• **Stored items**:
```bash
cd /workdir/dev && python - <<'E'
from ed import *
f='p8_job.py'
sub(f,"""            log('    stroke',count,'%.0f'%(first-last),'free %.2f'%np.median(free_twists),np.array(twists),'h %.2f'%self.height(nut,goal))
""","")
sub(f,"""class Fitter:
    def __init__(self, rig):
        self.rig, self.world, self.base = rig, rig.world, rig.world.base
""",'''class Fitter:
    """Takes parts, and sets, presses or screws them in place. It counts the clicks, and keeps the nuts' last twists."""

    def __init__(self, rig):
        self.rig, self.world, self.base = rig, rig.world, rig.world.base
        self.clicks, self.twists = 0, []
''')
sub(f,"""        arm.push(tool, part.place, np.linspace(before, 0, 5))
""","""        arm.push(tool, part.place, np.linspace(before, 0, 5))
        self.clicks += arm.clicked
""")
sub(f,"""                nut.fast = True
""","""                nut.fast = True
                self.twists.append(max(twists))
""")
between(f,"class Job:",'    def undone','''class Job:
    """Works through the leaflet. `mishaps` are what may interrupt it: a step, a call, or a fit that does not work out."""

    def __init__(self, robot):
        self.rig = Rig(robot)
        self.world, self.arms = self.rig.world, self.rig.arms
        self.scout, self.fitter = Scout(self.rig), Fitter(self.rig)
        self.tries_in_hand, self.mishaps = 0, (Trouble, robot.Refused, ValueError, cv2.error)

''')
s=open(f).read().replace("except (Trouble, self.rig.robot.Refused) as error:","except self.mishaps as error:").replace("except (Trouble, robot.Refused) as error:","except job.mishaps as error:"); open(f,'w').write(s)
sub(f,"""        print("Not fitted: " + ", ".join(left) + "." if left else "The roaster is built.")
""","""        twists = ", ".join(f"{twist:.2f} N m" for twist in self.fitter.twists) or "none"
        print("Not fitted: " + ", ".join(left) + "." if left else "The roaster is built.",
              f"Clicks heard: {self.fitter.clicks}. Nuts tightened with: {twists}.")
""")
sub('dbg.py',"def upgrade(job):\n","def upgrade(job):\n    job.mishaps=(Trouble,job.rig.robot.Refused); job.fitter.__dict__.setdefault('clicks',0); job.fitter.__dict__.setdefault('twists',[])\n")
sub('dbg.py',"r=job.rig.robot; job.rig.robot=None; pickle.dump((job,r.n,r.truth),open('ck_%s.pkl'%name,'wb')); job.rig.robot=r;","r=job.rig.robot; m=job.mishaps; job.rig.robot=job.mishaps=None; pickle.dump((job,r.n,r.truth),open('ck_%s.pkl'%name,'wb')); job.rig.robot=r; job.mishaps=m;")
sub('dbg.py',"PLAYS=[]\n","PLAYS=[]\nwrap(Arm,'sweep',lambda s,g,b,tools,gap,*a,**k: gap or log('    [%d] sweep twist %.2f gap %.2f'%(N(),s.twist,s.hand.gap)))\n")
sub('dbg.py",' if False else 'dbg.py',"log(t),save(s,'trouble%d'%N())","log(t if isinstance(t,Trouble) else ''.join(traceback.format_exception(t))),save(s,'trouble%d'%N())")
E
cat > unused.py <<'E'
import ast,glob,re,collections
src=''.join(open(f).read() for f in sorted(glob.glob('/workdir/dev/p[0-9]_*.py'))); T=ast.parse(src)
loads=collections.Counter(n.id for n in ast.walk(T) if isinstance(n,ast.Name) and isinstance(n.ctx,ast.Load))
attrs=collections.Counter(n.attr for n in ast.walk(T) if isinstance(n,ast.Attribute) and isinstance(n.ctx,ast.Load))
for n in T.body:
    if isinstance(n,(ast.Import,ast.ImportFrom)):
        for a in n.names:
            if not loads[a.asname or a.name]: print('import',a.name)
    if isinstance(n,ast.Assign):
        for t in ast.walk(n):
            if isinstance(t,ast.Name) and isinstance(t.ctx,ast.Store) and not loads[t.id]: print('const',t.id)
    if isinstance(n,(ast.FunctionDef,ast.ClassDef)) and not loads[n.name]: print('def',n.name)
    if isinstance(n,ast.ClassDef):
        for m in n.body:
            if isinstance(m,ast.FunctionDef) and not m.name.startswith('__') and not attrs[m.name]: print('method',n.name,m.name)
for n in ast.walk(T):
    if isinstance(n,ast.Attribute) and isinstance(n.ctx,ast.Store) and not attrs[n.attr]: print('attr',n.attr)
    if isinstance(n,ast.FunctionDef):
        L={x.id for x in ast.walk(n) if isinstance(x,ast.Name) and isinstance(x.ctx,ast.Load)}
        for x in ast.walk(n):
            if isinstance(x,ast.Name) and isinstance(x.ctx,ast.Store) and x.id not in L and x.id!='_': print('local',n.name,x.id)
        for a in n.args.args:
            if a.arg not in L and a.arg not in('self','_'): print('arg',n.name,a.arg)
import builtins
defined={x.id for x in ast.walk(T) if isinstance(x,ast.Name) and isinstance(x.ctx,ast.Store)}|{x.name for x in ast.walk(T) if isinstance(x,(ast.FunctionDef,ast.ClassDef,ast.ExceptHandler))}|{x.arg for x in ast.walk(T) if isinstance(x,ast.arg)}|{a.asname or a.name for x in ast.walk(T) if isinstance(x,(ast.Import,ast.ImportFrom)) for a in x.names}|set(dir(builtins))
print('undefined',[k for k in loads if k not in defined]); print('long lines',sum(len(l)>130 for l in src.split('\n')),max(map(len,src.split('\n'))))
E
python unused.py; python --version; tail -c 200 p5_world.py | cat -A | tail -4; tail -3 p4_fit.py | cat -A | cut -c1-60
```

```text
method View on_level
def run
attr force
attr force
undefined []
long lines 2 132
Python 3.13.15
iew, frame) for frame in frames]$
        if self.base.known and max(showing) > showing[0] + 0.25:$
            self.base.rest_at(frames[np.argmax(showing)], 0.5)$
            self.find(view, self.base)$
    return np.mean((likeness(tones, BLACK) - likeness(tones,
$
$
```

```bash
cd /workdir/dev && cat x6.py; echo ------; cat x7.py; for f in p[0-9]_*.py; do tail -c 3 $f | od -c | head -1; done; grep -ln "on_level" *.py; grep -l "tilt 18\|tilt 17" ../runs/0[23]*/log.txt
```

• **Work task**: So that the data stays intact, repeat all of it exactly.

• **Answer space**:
```bash
cd /workdir/dev && python - <<'E'
from ed import *
f='p8_job.py'
sub(f,"""            log('    stroke',count,'%.0f'%(first-last),'free %.2f'%np.median(free_twists),np.array(twists),'h %.2f'%self.height(nut,goal))
""","")
sub(f,"""class Fitter:
    def __init__(self, rig):
        self.rig, self.world, self.base = rig, rig.world, rig.world.base
""",'''class Fitter:
    """Takes parts, and sets, presses or screws them in place. It counts the clicks, and keeps the nuts' last twists."""

    def __init__(self, rig):
        self.rig, self.world, self.base = rig, rig.world, rig.world.base
        self.clicks, self.twists = 0, []
''')
sub(f,"""        arm.push(tool, part.place, np.linspace(before, 0, 5))
""","""        arm.push(tool, part.place, np.linspace(before, 0, 5))
        self.clicks += arm.clicked
""")
sub(f,"""                nut.fast = True
""","""                nut.fast = True
                self.twists.append(max(twists))
""")
between(f,"class Job:",'    def undone','''class Job:
    """Works through the leaflet. `mishaps` are what may interrupt it: a step, a call, or a fit that does not work out."""

    def __init__(self, robot):
        self.rig = Rig(robot)
        self.world, self.arms = self.rig.world, self.rig.arms
        self.scout, self.fitter = Scout(self.rig), Fitter(self.rig)
        self.tries_in_hand, self.mishaps = 0, (Trouble, robot.Refused, ValueError, cv2.error)

''')
s=open(f).read().replace("except (Trouble, self.rig.robot.Refused) as error:","except self.mishaps as error:").replace("except (Trouble, robot.Refused) as error:","except job.mishaps as error:"); open(f,'w').write(s)
sub(f,"""        print("Not fitted: " + ", ".join(left) + "." if left else "The roaster is built.")
""","""        twists = ", ".join(f"{twist:.2f} N m" for twist in self.fitter.twists) or "none"
        print("Not fitted: " + ", ".join(left) + "." if left else "The roaster is built.",
              f"Clicks heard: {self.fitter.clicks}. Nuts tightened with: {twists}.")
""")
sub('dbg.py',"def upgrade(job):\n","def upgrade(job):\n    job.mishaps=(Trouble,job.rig.robot.Refused); job.fitter.__dict__.setdefault('clicks',0); job.fitter.__dict__.setdefault('twists',[])\n")
sub('dbg.py',"r=job.rig.robot; job.rig.robot=None; pickle.dump((job,r.n,r.truth),open('ck_%s.pkl'%name,'wb')); job.rig.robot=r;","r=job.rig.robot; m=job.mishaps; job.rig.robot=job.mishaps=None; pickle.dump((job,r.n,r.truth),open('ck_%s.pkl'%name,'wb')); job.rig.robot=r; job.mishaps=m;")
sub('dbg.py',"PLAYS=[]\n","PLAYS=[]\nwrap(Arm,'sweep',lambda s,g,b,tools,gap,*a,**k: gap or log('    [%d] sweep twist %.2f gap %.2f'%(N(),s.twist,s.hand.gap)))\n")
sub('dbg.py",' if False else 'dbg.py',"log(t),save(s,'trouble%d'%N())","log(t if isinstance(t,Trouble) else ''.join(traceback.format_exception(t))),save(s,'trouble%d'%N())")
E
cat > unused.py <<'E'
import ast,glob,re,collections
src=''.join(open(f).read() for f in sorted(glob.glob('/workdir/dev/p[0-9]_*.py'))); T=ast.parse(src)
loads=collections.Counter(n.id for n in ast.walk(T) if isinstance(n,ast.Name) and isinstance(n.ctx,ast.Load))
attrs=collections.Counter(n.attr for n in ast.walk(T) if isinstance(n,ast.Attribute) and isinstance(n.ctx,ast.Load))
for n in T.body:
    if isinstance(n,(ast.Import,ast.ImportFrom)):
        for a in n.names:
            if not loads[a.asname or a.name]: print('import',a.name)
    if isinstance(n,ast.Assign):
        for t in ast.walk(n):
            if isinstance(t,ast.Name) and isinstance(t.ctx,ast.Store) and not loads[t.id]: print('const',t.id)
    if isinstance(n,(ast.FunctionDef,ast.ClassDef)) and not loads[n.name]: print('def',n.name)
    if isinstance(n,ast.ClassDef):
        for m in n.body:
            if isinstance(m,ast.FunctionDef) and not m.name.startswith('__') and not attrs[m.name]: print('method',n.name,m.name)
for n in ast.walk(T):
    if isinstance(n,ast.Attribute) and isinstance(n.ctx,ast.Store) and not attrs[n.attr]: print('attr',n.attr)
    if isinstance(n,ast.FunctionDef):
        L={x.id for x in ast.walk(n) if isinstance(x,ast.Name) and isinstance(x.ctx,ast.Load)}
        for x in ast.walk(n):
            if isinstance(x,ast.Name) and isinstance(x.ctx,ast.Store) and x.id not in L and x.id!='_': print('local',n.name,x.id)
        for a in n.args.args:
            if a.arg not in L and a.arg not in('self','_'): print('arg',n.name,a.arg)
import builtins
defined={x.id for x in ast.walk(T) if isinstance(x,ast.Name) and isinstance(x.ctx,ast.Store)}|{x.name for x in ast.walk(T) if isinstance(x,(ast.FunctionDef,ast.ClassDef,ast.ExceptHandler))}|{x.arg for x in ast.walk(T) if isinstance(x,ast.arg)}|{a.asname or a.name for x in ast.walk(T) if isinstance(x,(ast.Import,ast.ImportFrom)) for a in x.names}|set(dir(builtins))
print('undefined',[k for k in loads if k not in defined]); print('long lines',sum(len(l)>130 for l in src.split('\n')),max(map(len,src.split('\n'))))
E
python unused.py; python --version; tail -c 200 p5_world.py | cat -A | tail -4; tail -3 p4_fit.py | cat -A | cut -c1-60
```

```text
method View on_level
def run
attr force
attr force
undefined []
long lines 2 132
Python 3.13.15
iew, frame) for frame in frames]$
        if self.base.known and max(showing) > showing[0] + 0.25:$
            self.base.rest_at(frames[np.argmax(showing)], 0.5)$
            self.find(view, self.base)$
    return np.mean((likeness(tones, BLACK) - likeness(tones,
$
$
```

```bash
cd /workdir/dev && cat x6.py; echo ------; cat x7.py; for f in p[0-9]_*.py; do tail -c 3 $f | od -c | head -1; done; grep -ln "on_level" *.py; grep -l "tilt 18\|tilt 17" ../runs/0[23]*/log.txt
```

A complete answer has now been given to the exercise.